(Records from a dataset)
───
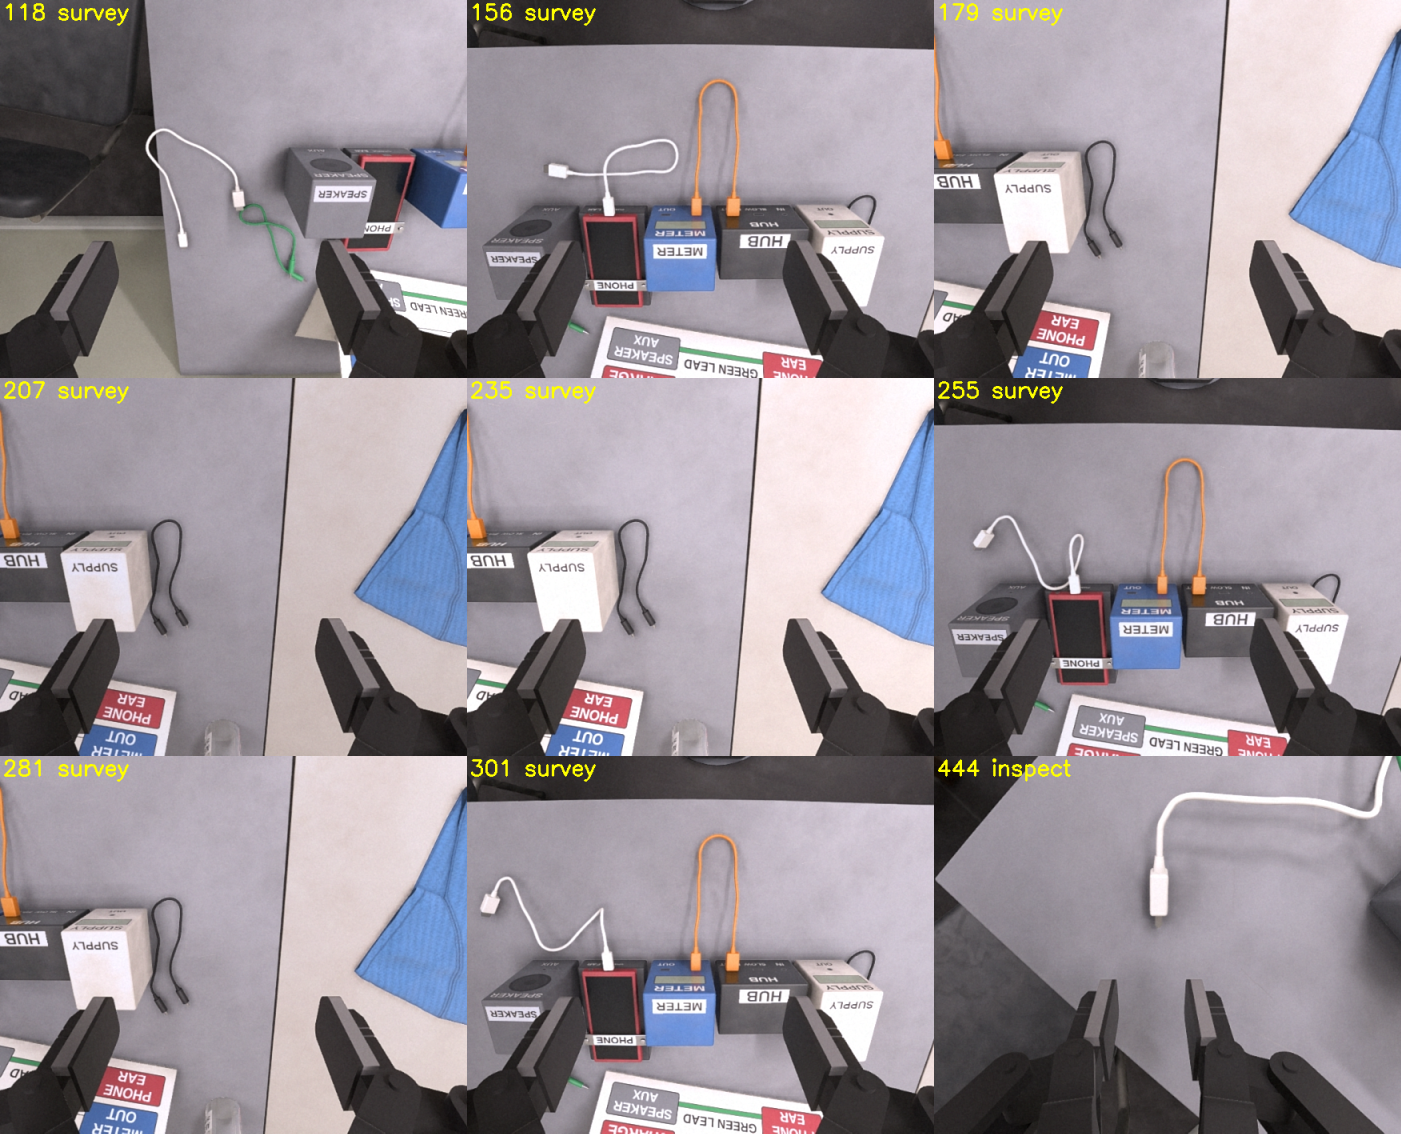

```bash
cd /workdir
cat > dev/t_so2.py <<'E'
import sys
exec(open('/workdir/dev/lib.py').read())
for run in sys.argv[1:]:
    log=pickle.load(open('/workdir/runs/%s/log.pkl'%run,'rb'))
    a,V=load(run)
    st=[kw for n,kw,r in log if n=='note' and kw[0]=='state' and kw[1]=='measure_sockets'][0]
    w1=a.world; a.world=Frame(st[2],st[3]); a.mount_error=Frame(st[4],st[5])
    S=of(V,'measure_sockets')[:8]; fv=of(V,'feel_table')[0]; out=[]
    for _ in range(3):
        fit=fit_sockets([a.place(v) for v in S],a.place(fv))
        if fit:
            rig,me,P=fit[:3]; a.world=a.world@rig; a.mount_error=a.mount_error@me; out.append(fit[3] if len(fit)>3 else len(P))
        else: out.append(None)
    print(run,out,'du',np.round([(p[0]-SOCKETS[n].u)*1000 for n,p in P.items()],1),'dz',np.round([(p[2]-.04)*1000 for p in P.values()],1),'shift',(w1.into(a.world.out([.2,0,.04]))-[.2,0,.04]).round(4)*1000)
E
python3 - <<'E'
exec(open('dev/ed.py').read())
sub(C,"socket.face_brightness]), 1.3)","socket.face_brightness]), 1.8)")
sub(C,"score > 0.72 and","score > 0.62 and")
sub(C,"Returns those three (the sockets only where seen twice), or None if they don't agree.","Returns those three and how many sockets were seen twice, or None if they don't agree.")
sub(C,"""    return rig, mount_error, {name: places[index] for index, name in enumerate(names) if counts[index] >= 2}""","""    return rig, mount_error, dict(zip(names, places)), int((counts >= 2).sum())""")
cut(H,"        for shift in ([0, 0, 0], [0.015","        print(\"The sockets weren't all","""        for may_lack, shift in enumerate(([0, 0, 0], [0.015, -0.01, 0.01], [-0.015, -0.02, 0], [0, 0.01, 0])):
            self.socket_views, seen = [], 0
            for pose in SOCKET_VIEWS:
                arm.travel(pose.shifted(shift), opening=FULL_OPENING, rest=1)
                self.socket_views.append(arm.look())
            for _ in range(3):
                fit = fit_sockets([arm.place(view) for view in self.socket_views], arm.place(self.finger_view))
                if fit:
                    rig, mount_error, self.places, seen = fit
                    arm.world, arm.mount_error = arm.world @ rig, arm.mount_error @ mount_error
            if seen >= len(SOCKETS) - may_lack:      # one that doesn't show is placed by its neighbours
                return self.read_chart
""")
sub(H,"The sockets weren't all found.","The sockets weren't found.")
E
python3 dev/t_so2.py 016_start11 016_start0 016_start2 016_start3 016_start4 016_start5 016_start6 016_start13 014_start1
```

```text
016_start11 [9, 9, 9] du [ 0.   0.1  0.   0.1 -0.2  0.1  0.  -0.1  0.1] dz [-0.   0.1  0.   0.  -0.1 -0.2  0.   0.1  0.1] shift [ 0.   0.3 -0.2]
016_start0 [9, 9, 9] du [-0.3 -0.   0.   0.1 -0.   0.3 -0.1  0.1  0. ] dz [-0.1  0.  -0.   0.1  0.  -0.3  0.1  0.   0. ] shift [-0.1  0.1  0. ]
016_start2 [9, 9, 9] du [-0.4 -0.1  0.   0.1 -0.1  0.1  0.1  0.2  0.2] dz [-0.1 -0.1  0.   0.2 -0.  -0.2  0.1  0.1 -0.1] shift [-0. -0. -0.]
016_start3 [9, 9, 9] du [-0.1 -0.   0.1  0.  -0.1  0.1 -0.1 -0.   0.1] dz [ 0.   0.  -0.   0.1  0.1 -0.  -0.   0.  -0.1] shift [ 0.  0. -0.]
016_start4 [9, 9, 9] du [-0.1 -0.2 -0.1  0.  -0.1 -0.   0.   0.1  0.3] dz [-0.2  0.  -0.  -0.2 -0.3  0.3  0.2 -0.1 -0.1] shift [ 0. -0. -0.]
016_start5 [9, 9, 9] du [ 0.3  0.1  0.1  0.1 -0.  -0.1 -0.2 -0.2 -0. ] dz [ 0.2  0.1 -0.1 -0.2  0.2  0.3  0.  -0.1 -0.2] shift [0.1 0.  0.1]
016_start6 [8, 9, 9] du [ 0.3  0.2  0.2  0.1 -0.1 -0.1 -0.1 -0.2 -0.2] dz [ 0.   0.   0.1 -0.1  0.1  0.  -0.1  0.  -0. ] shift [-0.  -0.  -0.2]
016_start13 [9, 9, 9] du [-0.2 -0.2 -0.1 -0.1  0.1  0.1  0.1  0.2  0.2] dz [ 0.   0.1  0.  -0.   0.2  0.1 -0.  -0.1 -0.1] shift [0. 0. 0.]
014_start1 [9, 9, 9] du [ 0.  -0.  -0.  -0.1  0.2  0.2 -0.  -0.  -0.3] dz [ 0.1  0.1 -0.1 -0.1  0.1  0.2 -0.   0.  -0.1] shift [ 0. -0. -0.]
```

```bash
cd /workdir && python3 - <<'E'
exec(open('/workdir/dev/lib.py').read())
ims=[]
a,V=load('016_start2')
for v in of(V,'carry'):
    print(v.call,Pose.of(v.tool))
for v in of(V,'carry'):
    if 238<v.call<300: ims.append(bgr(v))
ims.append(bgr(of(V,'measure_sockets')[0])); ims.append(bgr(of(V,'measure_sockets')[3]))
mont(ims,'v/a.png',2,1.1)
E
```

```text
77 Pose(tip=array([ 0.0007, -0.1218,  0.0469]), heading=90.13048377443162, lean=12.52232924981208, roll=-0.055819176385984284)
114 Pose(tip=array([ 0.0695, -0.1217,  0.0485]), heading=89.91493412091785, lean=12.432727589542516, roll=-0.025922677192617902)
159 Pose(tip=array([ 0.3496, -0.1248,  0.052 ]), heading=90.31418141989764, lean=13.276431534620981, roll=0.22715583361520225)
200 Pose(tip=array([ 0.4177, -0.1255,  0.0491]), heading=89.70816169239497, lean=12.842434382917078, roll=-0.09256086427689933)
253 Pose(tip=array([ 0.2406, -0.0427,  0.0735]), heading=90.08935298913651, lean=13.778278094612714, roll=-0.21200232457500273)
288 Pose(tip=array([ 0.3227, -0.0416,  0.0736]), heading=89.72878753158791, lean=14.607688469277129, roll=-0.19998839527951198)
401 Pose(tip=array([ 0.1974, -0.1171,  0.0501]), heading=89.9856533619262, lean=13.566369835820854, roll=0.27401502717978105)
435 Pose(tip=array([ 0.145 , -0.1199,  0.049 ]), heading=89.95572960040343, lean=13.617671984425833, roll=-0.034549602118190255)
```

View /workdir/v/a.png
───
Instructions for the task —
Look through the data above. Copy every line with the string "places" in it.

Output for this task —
sub(C,"""    return rig, mount_error, {name: places[index] for index, name in enumerate(names) if counts[index] >= 2}""","""    return rig, mount_error, dict(zip(names, places)), int((counts >= 2).sum())""")
                    rig, mount_error, self.places, seen = fit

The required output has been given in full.